Schizophrenia é o nome da faixa de abertura do álbum Sister, lançado em 1987 pelo Sonic Youth. Esquizofrenia é uma espécie de transtorno do funcionamento cerebral (não é muito correto chamá-la de “doença”), que, segundo muitos acreditam, entre outras coisas, influi também no “potencial artístico” de quem a possui – não sendo portanto de toda má.

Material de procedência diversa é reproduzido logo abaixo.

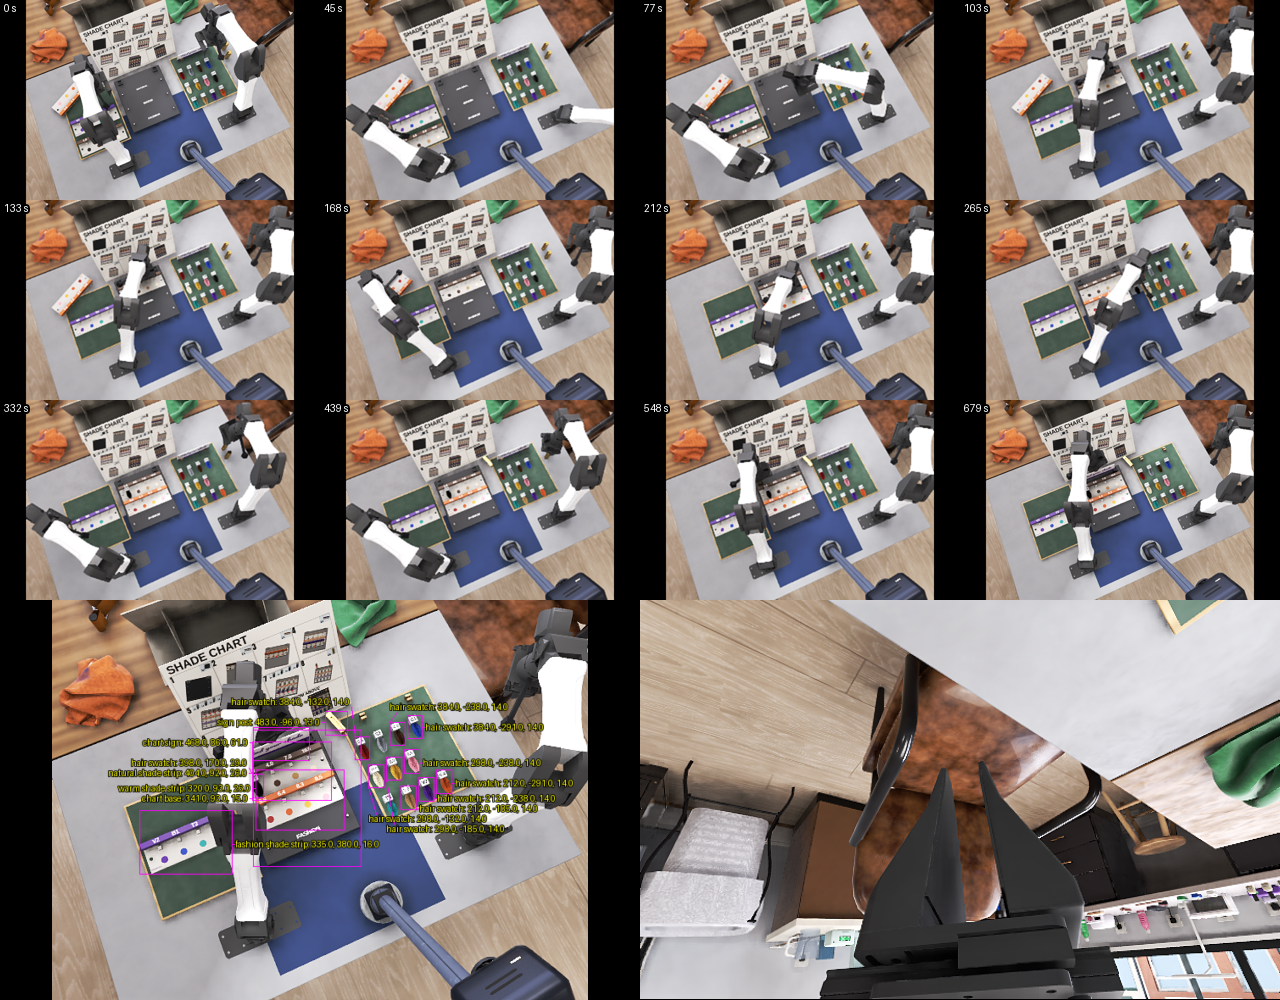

De fato, eu mesmo conheço três sujeitos, com diferentes graus de esquizofrenia. Três exímios músicos que compartilham, além do fato de serem autodidatas, os problemas de se conviver em sociedade, as crises de alucinações e as fobias (um tem medo de porco, outro de… CAFÉ e o outro, de cães – por menores que sejam). E os três estão por aí: um é professor de guitarra em uma escola de música para adolescentes, o outro é fotógrafo e o terceiro… bem, o terceiro passa boa parte do tempo trancado em casa e, de vez em quando, arruma algum aluno para suas aulas de teclado.

Não se assuste ao saber que a esquizofrenia é muito mais comum do que se possa imaginar. Assim como qualquer… “loucura”. Diz o velho ditado que, blablablá, “todo mundo tem um pouco”.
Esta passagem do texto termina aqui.